Nando Dalla Chiesa, che sin dall’appuntamento di piazza Navona era stato tra i più fiduciosi nel successo dell’iniziativa, sposta il discorso: «Non è stata una celebrazione di Mani pulite. Il punto fondamentale è che quarantamila persone sono venute a dire che vogliono cambiare qualcosa. E questo avrà un effetto sempre più forte». Ne è convinto anche Basilio Rizzo, di «Miracolo a Milano»: «La giornata di sabato dimostra che, quando si torna alla politica "alta", la gente si muove. Non solo legalità, dunque, ma scuola, sanità, lavoro informazione, G8». Enrico Fedrighini, di Rifondazione, ha solo un rammarico: «Peccato che, tra gli esponenti di sinistra-sinistra, io fossi l’unico presente».
Unità sui "valori", d’altronde, è anche l’obiettivo degli ambientalisti di varia estrazione che proprio l’altro giorno - da Milly Moratti a Carlo Monguzzi, da Maurizio Baruffi a Luigi Manconi - hanno presentato anche a Milano il nuovo «Movimento ecologista».

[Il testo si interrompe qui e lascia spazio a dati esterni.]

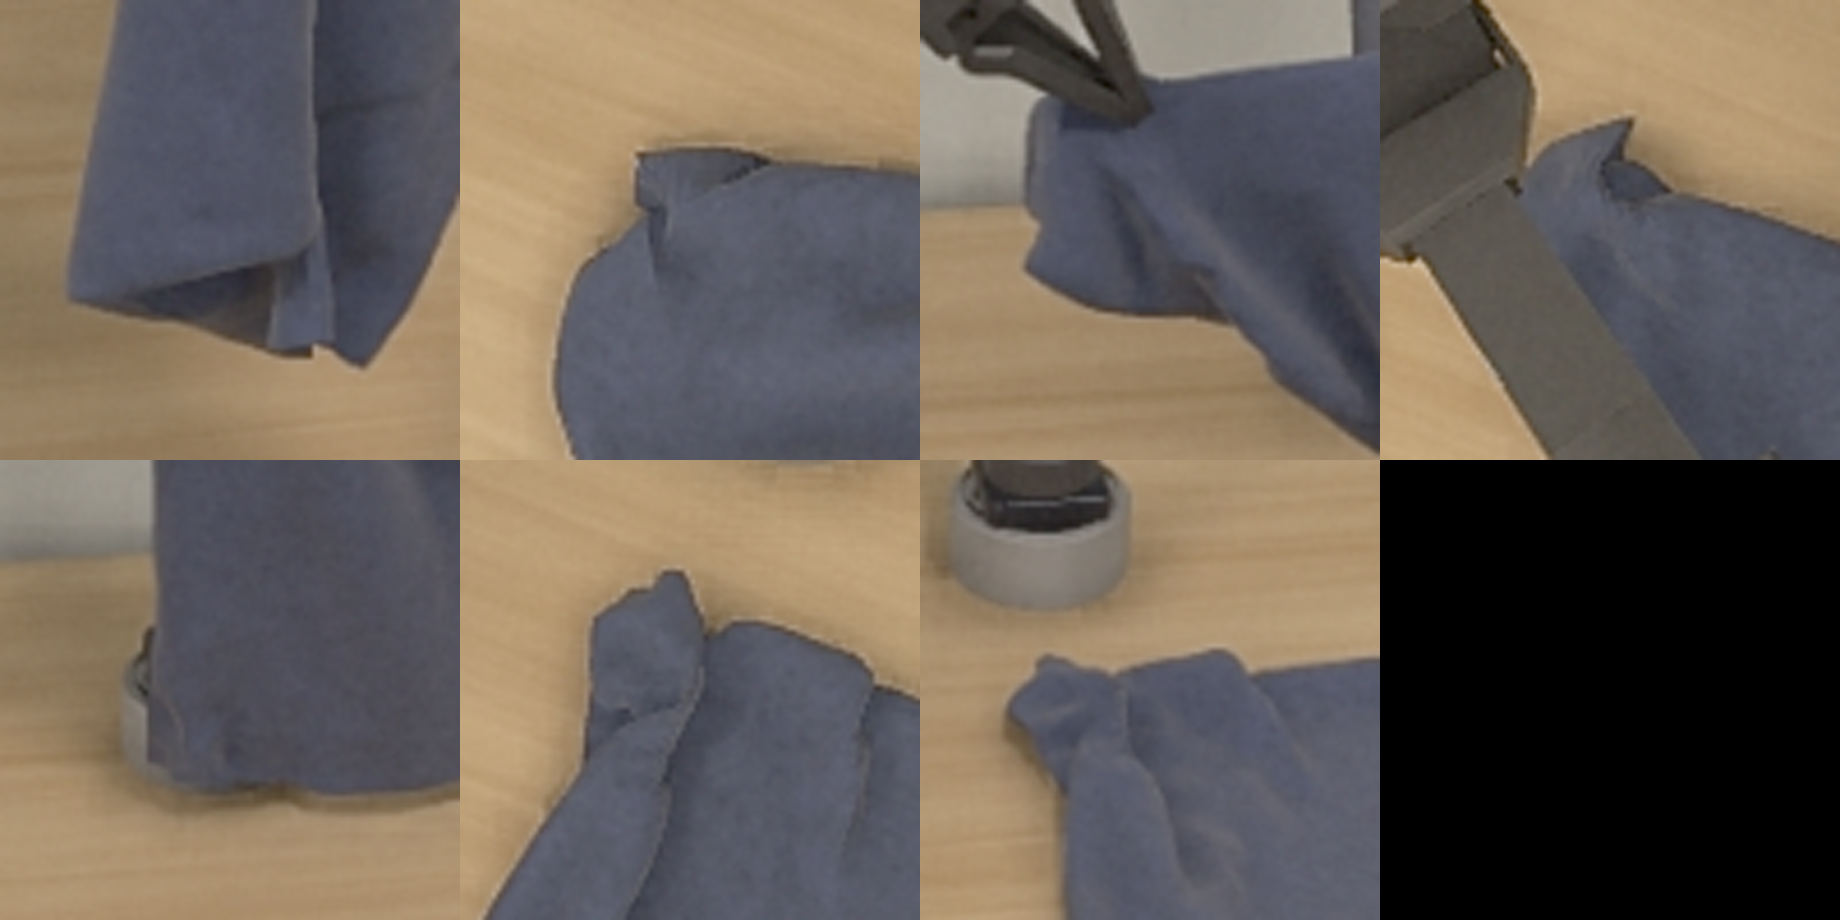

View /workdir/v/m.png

Dall’altra parte, il Polo. «Per fare cose nuove - taglia corto il vicesindaco De Corato (An) - ci vogliono facce nuove. E a me sembra che al Palavobis ci fossero solo uomini che appartengono alla vecchia tradizione della sinistra». Secondo Luigi Casero, coordinatore cittadino di Forza Italia, la manifestazione di sabato era «partita come un'iniziativa apparentemente spontanea ma alla fine è stata monopolizzata dai soliti noti: i ds che hanno perso il congresso per Fassino e D'Alema cercano ora di far loro la guerra con questo movimentismo». Per il coordinatore regionale Paolo Romani «non è stata una manifestazione contro il governo ma contro l'attuale dirigenza dell'Ulivo». Infine il capogruppo della Lega, Matteo Salvini: «È un finto cambiamento, nessuna parentela tra questa cosa e la Lega di dieci anni fa».